Lumino City - Roue à linge

La roue à linge en jeu

Lumino City - roue à linge

La roue à linge en cours d’élaboration

Pour en revenir au jeu en lui-même, il s’agit d’un point ’n’ click/puzzle game tout à fait honorable, où on avance de tableau en tableau jusqu’au sommet de la ville. Certes, les énigmes sont assez basiques et leur difficulté n’est pas bien grande, mais elles sont toujours bien pensées et dans l’ensemble logiques, ce qui reste un point essentiel pour ne pas gâcher son plaisir dans la frustration dans ce genre de jeu. J’ai ressorti avec grand plaisir mon petit carnet de notes pour recopier certains indices, notamment une partition et un code morse trouvé dans un livre. Et si d’aventure, vous vous retrouvez quelque peu coincés quelque part, vous pouvez comptez sur “The Handy Manual”, un livre laissé tombé par Papi juste avant de disparaître.

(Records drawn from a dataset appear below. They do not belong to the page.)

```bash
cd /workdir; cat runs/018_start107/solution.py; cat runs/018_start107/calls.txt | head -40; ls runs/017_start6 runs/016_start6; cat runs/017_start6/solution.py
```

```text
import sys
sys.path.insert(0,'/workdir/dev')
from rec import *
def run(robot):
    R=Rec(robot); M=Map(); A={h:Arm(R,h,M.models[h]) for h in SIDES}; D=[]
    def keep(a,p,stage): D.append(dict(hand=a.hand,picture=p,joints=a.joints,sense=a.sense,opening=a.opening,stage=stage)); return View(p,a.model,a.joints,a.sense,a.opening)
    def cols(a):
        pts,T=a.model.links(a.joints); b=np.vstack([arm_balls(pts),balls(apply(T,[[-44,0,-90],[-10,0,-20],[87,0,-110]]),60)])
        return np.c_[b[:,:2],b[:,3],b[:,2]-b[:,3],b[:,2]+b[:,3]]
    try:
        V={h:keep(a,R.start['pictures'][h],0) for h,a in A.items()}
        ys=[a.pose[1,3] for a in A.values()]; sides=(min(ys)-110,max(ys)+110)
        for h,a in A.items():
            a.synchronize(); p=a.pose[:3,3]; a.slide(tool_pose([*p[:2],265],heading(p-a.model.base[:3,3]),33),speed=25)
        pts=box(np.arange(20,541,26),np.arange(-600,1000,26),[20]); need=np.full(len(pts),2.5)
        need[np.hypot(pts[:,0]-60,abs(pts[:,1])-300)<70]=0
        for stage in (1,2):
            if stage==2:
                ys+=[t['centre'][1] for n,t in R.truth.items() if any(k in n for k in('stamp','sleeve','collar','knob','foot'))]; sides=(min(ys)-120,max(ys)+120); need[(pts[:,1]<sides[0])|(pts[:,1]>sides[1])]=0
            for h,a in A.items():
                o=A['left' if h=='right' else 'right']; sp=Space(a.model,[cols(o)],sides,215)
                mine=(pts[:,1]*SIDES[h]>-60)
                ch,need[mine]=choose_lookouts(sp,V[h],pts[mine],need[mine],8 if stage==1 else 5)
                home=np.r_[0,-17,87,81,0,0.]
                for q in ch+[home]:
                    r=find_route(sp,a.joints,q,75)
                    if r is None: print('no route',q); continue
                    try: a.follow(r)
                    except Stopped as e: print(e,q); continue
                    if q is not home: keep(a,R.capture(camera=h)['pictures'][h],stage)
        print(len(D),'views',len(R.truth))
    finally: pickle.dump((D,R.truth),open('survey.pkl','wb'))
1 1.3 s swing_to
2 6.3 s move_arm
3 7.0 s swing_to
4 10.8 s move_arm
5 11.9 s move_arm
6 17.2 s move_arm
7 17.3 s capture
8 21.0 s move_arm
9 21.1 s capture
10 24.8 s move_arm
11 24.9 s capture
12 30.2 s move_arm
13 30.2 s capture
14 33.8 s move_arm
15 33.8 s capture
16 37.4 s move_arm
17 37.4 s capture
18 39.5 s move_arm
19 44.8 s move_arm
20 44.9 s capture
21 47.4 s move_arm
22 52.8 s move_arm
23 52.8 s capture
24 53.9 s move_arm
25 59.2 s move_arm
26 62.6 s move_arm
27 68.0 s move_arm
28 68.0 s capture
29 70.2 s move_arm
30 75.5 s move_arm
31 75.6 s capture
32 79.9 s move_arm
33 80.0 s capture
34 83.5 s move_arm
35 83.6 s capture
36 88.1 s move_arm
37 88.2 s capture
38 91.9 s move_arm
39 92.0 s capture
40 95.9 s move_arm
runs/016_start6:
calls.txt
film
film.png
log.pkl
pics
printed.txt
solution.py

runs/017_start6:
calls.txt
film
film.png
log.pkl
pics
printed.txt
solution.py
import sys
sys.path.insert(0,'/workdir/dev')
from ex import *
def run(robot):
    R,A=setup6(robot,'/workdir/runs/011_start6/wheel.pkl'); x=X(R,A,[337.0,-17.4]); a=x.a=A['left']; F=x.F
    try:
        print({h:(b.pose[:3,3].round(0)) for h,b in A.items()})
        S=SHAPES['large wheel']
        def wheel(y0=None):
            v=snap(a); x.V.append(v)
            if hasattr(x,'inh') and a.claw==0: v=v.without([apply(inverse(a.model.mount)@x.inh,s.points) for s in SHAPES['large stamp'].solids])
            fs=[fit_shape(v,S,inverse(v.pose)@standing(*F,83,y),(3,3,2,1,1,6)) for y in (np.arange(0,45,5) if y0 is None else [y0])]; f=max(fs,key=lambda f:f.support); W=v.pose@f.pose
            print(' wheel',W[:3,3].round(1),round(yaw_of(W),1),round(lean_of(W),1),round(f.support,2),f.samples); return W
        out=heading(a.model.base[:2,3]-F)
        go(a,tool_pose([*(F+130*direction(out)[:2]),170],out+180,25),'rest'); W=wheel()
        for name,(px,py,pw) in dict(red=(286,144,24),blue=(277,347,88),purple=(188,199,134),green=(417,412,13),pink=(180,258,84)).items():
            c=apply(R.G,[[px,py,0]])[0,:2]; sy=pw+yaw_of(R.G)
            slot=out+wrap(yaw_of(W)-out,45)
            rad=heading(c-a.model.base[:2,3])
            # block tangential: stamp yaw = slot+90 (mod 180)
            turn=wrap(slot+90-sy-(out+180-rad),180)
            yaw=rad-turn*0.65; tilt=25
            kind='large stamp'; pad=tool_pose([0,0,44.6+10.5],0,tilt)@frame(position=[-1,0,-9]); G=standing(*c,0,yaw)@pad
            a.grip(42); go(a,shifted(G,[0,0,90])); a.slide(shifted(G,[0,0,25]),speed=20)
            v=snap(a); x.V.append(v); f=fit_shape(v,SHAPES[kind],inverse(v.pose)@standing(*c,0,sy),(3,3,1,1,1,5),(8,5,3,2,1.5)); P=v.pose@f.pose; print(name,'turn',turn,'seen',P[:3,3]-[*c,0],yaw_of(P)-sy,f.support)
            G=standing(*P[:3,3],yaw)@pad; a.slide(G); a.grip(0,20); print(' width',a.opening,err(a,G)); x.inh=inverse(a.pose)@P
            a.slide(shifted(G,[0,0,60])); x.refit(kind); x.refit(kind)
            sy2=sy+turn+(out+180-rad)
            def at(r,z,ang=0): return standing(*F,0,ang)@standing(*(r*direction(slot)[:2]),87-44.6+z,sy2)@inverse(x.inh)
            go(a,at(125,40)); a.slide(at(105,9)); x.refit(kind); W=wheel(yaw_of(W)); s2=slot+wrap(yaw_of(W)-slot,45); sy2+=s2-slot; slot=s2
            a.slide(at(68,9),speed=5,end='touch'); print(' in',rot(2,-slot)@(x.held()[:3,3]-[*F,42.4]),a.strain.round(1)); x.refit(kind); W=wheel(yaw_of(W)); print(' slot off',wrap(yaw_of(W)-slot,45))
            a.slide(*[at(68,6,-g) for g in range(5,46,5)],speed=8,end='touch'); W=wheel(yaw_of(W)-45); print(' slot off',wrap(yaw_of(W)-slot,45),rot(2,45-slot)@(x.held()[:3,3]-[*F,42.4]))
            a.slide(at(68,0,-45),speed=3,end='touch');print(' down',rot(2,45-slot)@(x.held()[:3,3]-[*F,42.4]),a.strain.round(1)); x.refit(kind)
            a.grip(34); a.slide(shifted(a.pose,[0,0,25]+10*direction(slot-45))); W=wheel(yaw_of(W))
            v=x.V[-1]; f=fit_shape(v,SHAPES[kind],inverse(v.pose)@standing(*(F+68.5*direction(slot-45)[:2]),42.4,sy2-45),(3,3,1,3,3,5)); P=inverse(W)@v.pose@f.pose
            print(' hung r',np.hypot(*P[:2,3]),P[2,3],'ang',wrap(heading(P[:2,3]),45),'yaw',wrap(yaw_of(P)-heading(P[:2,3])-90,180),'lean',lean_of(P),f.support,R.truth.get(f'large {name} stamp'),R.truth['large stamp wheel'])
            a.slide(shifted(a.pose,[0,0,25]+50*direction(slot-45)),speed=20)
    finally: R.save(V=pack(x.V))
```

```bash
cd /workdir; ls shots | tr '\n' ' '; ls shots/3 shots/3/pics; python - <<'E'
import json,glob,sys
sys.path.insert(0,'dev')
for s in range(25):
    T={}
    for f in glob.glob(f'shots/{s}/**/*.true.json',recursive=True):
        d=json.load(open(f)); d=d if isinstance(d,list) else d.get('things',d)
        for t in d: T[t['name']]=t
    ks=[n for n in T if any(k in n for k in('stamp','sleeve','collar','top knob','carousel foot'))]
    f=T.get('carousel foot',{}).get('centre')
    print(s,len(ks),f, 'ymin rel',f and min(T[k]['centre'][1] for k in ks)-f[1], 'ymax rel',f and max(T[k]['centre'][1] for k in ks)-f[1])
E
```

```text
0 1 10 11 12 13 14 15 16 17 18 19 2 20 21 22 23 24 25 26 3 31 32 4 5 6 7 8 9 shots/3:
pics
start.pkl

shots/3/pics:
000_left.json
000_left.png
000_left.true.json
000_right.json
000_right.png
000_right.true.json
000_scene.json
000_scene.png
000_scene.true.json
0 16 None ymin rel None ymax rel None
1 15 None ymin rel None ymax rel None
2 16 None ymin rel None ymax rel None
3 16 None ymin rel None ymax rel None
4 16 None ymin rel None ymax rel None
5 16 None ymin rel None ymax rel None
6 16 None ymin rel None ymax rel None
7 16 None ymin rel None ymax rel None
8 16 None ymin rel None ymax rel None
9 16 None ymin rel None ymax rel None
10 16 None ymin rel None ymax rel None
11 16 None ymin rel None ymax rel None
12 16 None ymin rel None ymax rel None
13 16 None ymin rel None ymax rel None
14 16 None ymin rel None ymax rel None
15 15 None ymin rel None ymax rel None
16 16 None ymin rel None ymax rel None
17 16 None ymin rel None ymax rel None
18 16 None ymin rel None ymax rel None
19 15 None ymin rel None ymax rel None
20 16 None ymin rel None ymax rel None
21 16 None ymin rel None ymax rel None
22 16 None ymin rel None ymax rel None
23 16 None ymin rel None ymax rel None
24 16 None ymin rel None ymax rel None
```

Le bouquin fait 900 pages, et la plupart contiennent des informations totalement inutiles, avec des schémas sans intérêt. Mais, parmi ces pages incompréhensibles se trouvent de véritables indices pour chaque énigme du jeu. Pour retrouver ces indices, un jeu dans le jeu se met en place : on trouve une table des matières au début du livre, seulement, au lieu de mettre simplement le numéro de page associé à l’aide, une énigme basée sur l’observation du tableau qui coince et le calcul mental (ou pas, vous avez le droit de prendre une calculatrice) se présente à vous chaque fois. Tout ceci confère un aspect ludique, même quand on jette l’éponge sur la résolution d’une énigme, on a droit à une énigme de compensation, plus basique, et on culpabilise moins de s’aider de la soluce fournie au jeu.

Lumino City - Aide

à droite, une page inutile, à gauche, une résolution d’énigme

Si vous êtes rompus à l’art de la résolution d’énigmes, celles présentes dans la cité lumineuse vous apparaîtront d’une simplicité quasi enfantine. Mais le charme de la réalisation, l’humour attendrissant et les messages parfois véhiculés devraient vous atteindre en plein cœur. Sans oublier que certaines énigmes, malgré leur simplicité, demande de noter quelques éléments (à moins de retenir tout par cœur) et je ne sais pas vous, mais moi j’adore les jeux où on doit parfois sortir son petit carnet et noter des petits points qu’on estime importants pour la suite, tel un petit détective perdu sur l’île de Myst.

Lumino City

Un certain nombre d’énigmes sont basées sur la… lumière !

C’est l’histoire d’un mec

À la fin de Lume, Papi revient à la maison et s’exclame qu’il a quelque chose à raconter. Là-dessus, générique… Trois ans s’écoulent, Lumino City sort. L’histoire commence exactement là où elle s’est terminée dans le premier opus : Papi s’apprête à raconter à Lumi son incroyable histoire mais avant, il lui demande de descendre préparer du thé. Et pendant qu’on met les sachets de thé dans deux tasses d’eau bouillantes, du raffût surgit d’en haut et Papi disparaît. En suivant sa trace, Lumi en apprend un peu plus sur son papi au travail, puisqu’on découvre qu’il est en quelque sorte le factotum de la ville. Tous les habitants comptent sur lui en cas de pépin. Et avec l’absence royale de gêne qui caractérise si bien tous les PNJ de la création, les habitants que Lumi va rencontrer au fur et à mesure de sa progression vont lui demander tout un tas de choses à accomplir, certains partant du principe que si Lumi est la petite fille de “handyman”, ils peuvent exiger qu’elle exécute les réparations hasardeuses de ces habitants particuliers. Par ce biais, on a l’impression que Lumi se rapproche encore un peu de son papi par le prisme de son travail, point de vue qu’on a rarement de ses proches. On devine déjà leur relation complice et à plusieurs reprises, les habitants vont remarquer la ressemblance entre Papi et Lumi, renforçant encore le lien qui les unit.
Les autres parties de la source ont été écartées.